Thank you. Ladies and gentlemen, we will wait for a moment while the question queue assembled the first question is from the line of Bhavia Gandhi from Dalal and Bracha Stock Broking. Please go-ahead.
Unidentified Participant
Yeah. Hi, thanks for the opportunity and congratulations management on a great set of numbers. Sir, my first question is regarding the revenue potential for the full-year basis for Indonesia and Vietnam and Guatemala assuming maybe like 85% capacity utilization, what could be the full-year revenue potential from three geographies
Pallab Banerjee
So if you see like in Mauritia the capacity that we have built-up we should be able to cross a $30 million $35 million easily. It might go up a little bit more over the next two years. Similarly, Guatemala as of now is a smaller capacity. We should be doing about 10 million to 15 million is the maximum potential that we have, what we are foreseeing and then which is a continuous head in Vietnam. Vietnam, we are almost nearing $100 million. We should be comfortably crossing that mark in Vietnam.
Unidentified Participant
$100 million, right?
Pallab Banerjee
Yeah.
Unidentified Participant
Okay. Okay. And sir, just if you can provide some ground level feedback with respect to how are the purchase orders being placed by retailers, especially after this 10% tariff introduction and some ground level feedback on how things are happening?
Pallab Banerjee
So especially about US market when you’re talking about. So in the US, what we find is that there was lot of confusion because with the US administration coming in bits and pieces, initially they put a 10% and then they said that they will put the reciprocal duty which was put for a day and then was taken off for 90 days. And again, China was implemented with 145% tariff and then it has been taken down to 30%.
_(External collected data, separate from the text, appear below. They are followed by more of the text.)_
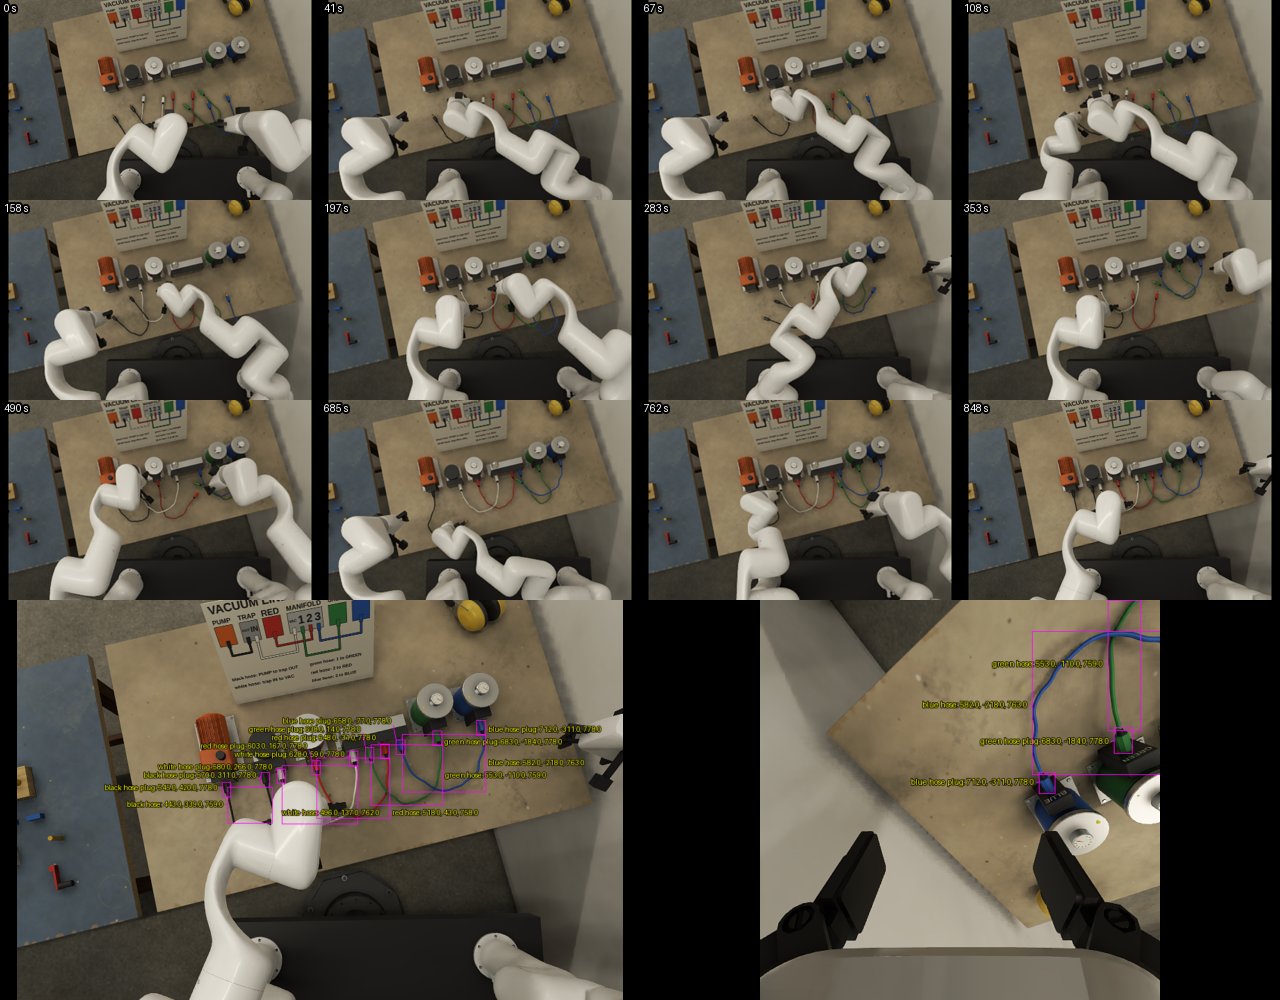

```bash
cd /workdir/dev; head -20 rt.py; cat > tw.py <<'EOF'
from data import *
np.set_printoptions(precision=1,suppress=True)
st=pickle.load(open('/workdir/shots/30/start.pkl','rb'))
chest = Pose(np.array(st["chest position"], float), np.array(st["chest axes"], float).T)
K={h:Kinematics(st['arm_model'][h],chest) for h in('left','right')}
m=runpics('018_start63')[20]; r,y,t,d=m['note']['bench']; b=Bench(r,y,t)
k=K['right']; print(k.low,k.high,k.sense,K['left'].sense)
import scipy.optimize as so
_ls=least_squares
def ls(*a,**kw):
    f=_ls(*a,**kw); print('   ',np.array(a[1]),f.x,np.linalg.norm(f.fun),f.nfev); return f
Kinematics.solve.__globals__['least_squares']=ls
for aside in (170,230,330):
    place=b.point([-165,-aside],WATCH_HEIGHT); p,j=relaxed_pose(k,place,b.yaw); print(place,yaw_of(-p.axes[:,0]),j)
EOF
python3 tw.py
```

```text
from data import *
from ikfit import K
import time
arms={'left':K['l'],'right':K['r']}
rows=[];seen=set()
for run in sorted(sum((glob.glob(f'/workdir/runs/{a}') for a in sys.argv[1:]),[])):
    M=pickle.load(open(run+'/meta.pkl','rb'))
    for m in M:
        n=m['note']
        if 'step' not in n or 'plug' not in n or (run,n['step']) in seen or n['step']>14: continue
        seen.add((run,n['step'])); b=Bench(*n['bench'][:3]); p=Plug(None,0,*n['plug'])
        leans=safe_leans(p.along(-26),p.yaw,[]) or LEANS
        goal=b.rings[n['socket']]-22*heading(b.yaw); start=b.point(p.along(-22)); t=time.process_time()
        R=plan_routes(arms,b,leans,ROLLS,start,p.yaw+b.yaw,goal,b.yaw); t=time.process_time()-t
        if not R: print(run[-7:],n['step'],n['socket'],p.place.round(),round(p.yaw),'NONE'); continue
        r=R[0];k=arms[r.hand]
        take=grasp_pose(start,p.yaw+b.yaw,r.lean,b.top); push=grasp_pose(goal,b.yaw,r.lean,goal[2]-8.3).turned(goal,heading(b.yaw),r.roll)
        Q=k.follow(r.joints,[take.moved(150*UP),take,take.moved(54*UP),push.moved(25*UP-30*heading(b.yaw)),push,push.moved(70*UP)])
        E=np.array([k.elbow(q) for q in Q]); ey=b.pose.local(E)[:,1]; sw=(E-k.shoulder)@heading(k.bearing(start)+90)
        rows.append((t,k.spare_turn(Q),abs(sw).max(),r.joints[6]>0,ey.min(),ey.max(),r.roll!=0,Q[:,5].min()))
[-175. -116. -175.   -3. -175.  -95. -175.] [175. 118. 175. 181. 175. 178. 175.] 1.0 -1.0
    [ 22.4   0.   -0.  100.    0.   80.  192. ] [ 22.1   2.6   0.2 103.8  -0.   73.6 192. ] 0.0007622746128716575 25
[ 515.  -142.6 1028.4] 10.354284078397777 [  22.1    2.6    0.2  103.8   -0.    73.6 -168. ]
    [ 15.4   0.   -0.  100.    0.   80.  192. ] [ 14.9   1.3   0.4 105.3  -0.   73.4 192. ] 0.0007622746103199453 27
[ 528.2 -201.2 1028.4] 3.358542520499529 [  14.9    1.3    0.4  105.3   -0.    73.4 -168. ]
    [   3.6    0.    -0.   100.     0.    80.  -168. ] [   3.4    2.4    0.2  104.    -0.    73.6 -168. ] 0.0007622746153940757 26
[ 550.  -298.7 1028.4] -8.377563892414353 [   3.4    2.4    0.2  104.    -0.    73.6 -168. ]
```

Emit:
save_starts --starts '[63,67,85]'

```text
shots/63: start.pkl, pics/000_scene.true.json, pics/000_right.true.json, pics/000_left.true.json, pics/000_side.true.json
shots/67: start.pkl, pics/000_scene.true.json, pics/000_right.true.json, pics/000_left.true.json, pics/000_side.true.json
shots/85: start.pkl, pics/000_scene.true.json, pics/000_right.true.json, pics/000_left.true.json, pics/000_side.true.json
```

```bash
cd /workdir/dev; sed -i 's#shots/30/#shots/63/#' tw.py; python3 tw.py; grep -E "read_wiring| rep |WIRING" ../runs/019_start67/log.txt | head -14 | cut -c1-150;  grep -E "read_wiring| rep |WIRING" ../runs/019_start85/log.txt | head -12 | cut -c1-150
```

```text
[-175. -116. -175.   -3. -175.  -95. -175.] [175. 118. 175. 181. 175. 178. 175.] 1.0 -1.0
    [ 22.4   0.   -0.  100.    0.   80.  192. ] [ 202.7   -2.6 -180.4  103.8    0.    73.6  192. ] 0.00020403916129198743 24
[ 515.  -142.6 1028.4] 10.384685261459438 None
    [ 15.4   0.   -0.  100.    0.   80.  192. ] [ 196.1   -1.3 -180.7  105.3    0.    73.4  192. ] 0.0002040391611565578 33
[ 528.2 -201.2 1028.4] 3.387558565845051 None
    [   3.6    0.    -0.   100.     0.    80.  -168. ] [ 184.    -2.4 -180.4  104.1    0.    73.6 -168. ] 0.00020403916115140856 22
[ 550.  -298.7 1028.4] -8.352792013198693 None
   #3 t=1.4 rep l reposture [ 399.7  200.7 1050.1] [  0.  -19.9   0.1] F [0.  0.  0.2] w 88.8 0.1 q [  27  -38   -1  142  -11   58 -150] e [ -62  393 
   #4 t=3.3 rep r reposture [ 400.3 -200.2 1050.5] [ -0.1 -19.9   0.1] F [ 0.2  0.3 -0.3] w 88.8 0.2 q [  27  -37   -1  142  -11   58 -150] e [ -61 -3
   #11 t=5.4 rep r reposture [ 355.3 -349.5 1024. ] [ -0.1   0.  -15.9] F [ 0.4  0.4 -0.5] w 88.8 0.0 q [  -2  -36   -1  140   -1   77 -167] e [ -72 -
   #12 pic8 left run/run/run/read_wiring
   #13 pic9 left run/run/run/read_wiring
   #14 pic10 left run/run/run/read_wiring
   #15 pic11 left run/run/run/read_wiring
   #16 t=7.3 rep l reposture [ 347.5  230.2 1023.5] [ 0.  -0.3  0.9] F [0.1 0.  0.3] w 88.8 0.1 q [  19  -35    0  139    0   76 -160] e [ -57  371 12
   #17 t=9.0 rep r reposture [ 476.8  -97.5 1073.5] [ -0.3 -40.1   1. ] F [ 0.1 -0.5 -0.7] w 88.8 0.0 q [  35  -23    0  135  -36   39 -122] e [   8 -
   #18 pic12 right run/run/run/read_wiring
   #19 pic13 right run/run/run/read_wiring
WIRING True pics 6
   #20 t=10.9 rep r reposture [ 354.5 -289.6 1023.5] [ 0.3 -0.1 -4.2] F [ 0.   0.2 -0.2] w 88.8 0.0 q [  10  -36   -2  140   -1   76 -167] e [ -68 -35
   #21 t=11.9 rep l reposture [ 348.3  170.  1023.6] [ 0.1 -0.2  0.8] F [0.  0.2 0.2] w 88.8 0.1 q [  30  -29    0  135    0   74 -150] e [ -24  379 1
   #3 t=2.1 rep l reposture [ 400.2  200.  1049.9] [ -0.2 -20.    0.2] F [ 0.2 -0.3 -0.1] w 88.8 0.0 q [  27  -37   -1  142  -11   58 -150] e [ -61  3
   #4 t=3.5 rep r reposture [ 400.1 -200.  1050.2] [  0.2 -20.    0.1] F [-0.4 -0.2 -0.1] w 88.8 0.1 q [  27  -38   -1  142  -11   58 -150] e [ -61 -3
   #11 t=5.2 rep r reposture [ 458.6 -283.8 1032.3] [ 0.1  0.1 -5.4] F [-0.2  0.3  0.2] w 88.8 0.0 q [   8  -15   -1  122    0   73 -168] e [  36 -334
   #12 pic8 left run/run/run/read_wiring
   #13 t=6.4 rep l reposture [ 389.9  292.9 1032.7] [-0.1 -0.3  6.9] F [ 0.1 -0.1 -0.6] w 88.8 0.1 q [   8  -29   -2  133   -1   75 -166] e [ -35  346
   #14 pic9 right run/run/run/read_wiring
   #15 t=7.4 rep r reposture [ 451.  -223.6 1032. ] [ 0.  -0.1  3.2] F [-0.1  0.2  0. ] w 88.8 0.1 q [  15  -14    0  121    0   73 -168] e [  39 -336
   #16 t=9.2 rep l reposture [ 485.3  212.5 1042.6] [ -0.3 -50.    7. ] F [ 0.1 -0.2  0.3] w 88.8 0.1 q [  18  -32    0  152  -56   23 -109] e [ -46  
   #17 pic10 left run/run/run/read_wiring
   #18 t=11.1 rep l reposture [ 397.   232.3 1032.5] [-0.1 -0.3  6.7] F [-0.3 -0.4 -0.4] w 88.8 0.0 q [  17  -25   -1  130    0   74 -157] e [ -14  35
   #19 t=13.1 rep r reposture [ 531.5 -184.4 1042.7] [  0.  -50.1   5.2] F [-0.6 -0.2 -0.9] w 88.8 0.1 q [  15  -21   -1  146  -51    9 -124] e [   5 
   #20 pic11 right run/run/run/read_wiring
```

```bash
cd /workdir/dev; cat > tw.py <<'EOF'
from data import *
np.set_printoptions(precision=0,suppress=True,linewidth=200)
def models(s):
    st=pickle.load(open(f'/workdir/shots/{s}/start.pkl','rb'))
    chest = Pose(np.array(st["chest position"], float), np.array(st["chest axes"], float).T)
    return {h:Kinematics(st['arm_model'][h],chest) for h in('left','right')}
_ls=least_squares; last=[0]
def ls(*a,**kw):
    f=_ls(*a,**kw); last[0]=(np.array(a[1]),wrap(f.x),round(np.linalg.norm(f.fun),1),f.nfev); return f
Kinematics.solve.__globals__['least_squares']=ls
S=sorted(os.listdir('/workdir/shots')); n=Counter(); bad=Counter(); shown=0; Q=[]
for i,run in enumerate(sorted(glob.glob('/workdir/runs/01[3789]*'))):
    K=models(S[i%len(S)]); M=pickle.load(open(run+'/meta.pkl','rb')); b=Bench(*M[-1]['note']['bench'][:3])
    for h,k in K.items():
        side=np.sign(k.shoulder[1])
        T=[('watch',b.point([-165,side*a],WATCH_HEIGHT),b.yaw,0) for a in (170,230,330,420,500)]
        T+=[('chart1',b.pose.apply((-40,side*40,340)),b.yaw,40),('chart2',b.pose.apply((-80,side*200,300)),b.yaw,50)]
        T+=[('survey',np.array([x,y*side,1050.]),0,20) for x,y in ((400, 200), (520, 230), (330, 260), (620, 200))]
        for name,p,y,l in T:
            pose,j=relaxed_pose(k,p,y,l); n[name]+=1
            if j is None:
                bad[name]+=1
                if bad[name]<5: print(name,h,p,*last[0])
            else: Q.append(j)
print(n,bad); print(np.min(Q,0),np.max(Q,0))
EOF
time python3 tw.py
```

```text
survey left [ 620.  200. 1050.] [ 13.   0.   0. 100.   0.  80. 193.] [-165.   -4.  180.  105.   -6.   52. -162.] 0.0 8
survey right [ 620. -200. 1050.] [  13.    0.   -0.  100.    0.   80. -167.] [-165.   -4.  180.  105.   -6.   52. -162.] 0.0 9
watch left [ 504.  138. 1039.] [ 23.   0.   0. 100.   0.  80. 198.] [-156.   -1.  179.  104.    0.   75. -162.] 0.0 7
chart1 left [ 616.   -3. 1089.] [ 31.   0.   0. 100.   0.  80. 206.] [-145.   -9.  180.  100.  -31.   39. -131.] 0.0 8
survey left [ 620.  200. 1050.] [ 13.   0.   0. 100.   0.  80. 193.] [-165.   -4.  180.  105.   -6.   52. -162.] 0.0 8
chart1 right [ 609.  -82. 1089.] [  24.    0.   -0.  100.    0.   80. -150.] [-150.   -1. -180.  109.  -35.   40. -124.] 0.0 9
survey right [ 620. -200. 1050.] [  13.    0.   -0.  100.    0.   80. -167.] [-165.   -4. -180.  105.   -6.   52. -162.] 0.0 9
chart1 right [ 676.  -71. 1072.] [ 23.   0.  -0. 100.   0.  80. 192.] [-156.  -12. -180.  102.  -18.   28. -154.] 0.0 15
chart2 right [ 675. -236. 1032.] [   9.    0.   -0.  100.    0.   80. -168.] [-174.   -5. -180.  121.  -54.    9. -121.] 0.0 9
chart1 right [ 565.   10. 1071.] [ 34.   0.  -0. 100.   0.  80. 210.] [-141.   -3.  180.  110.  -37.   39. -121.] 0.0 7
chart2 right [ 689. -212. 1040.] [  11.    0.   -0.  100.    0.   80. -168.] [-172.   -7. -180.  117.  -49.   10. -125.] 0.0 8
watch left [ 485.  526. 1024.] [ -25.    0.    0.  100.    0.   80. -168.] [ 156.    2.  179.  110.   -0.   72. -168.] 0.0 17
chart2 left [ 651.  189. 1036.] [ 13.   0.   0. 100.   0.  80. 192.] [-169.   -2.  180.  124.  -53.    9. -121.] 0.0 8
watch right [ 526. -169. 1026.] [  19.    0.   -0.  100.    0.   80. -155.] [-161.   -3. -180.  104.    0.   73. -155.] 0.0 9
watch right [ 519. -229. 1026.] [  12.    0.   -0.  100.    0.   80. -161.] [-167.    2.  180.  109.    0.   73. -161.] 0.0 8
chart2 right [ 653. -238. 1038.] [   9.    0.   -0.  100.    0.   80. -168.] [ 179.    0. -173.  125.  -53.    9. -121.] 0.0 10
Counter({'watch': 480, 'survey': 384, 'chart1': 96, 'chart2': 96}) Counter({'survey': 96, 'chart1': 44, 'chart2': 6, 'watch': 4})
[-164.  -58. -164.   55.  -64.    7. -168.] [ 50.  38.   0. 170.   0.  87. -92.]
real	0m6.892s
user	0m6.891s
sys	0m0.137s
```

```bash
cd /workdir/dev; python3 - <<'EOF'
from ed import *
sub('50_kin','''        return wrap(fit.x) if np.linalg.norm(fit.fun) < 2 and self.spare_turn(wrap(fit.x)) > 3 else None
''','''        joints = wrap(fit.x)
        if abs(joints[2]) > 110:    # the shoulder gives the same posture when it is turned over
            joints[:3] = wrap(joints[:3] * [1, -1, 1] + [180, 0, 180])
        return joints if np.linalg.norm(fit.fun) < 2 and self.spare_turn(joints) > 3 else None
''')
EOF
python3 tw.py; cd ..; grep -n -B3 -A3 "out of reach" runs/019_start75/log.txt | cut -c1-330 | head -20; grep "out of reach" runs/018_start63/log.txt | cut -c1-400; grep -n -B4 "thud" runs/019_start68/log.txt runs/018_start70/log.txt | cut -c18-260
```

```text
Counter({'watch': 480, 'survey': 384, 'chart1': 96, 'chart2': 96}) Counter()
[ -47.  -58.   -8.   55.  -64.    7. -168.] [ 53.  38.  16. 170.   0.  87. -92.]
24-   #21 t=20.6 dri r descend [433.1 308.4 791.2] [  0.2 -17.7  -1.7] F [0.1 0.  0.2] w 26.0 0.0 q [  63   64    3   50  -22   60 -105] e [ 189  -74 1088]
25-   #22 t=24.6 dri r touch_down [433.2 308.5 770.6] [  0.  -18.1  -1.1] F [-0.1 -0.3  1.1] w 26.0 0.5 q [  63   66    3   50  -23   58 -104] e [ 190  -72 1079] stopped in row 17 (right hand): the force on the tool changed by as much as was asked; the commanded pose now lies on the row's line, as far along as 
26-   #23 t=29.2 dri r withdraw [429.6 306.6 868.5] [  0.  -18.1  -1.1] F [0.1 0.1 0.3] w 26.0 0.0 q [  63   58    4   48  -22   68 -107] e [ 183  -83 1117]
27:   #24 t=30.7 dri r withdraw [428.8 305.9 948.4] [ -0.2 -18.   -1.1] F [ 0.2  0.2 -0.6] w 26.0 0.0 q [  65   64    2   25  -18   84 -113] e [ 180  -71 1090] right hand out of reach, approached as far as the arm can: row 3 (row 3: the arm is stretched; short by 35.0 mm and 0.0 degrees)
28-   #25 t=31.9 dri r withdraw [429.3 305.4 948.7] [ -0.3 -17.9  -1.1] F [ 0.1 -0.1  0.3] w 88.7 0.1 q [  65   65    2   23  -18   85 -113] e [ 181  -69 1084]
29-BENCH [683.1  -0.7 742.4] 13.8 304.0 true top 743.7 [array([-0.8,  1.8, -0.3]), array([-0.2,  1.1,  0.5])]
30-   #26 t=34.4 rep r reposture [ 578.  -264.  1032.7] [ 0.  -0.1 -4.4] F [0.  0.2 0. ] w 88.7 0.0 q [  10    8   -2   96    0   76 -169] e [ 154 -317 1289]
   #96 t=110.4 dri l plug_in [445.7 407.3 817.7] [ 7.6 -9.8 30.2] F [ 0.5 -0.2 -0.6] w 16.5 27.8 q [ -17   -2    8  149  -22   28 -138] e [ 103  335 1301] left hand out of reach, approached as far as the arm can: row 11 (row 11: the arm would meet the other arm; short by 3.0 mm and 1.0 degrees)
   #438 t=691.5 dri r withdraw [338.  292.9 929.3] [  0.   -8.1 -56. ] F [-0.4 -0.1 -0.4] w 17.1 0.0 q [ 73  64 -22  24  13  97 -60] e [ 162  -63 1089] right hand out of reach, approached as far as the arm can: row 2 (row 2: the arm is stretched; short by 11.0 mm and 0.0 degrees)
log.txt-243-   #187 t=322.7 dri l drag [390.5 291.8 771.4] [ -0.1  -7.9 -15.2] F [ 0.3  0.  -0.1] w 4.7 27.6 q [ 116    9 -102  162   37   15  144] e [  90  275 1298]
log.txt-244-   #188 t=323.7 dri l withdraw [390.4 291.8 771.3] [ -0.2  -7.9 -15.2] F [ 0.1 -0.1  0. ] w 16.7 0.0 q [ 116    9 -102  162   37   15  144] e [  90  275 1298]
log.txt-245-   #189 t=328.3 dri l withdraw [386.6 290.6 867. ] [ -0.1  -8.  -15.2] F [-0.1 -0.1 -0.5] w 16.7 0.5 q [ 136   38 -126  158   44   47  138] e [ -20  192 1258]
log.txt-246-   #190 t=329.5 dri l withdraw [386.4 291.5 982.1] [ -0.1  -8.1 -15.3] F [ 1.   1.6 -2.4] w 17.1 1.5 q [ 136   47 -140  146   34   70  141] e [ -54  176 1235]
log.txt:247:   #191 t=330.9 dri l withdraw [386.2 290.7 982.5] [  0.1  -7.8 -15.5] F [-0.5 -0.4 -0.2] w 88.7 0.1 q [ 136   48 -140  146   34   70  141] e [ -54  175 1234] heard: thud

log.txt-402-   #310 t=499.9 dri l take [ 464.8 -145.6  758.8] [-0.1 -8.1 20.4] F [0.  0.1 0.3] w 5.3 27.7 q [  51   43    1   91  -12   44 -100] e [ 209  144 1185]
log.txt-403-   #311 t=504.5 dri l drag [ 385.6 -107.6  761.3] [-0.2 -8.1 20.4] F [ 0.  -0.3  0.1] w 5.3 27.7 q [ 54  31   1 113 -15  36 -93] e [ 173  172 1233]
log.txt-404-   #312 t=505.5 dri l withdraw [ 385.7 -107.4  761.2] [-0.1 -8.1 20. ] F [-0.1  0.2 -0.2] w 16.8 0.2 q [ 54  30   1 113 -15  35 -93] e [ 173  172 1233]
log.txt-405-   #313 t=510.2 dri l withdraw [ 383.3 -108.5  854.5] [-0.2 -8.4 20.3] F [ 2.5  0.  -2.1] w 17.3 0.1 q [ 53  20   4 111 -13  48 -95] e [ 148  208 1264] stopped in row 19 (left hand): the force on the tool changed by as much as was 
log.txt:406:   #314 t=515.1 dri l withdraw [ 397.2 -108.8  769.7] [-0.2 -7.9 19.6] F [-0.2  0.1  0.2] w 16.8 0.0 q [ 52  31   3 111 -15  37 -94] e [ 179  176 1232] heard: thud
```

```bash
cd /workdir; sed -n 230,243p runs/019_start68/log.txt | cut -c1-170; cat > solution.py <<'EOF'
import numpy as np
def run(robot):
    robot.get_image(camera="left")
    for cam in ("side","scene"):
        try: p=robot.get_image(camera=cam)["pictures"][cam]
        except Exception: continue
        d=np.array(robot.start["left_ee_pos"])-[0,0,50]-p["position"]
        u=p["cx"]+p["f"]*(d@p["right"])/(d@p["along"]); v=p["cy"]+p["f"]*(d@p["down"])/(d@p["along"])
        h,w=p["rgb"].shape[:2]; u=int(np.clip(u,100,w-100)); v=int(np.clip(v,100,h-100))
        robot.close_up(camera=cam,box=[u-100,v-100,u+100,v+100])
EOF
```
So a lot of moving parts in US at this point of time. So when the tariff was high, for example, China at 145%, which definitely brings in lot of these goods which are sold-in the holiday season. That means all the Christmas gifts, Christmas items, decorating items, a lot of accessories and all. So those kind of was a big concern for most of the retailers and which has been now avoided by decreasing the tariff to 30%.
Now as these moving blocks were happening, there was definitely a conservative approach from the retailers. So they were trying to save money from here and there to make sure that even some product of Christmas and all should be there in the store. Now with this moving away from this 135% tariff, 145% tariff, it gives a good relief to the US customers.
So-far, we have not seen a big trend difference like a reduction on order booking and all. We are not seeing that. Yes, the press had come up with a lot of numbers and figures of consumer sentiment coming down and there could be a situation of empty sales. So-far, nothing of that we have seen.
April has been a good month of sales in US and May also beginning, we saw that the sales have been started well. Let’s see how the whole month of May goes. So-far, most of these retailers are getting sales as per their target so they should be open-to-buy, which is normal. So let’s see. They were a little bit conservative in terms of placing the holiday numbers, but not a big change as of it.
Unidentified Participant
Fair enough. And just one last thing, what would be the customer addition for the quarter and the full-year, if you can provide any new customers added on the retailers or the as a —
Pallab Banerjee
As a group, we are continuously adding customers like we are approaching new customers as our name is more well-established among the customers across the globe that we are a global supplier with multi-country, multi-product and doing well with the very reputed ones. So we are able to move-in with the new customers.
As you know that in this industry of ours, the entry barrier is high. Normally, the — it’s very difficult for a vendor to acquire a customer. But so-far at Global, we have been able to maneuver through this quite well. And even in the last five years, we have added a significant amount of business from the new customer-base that we have been building up.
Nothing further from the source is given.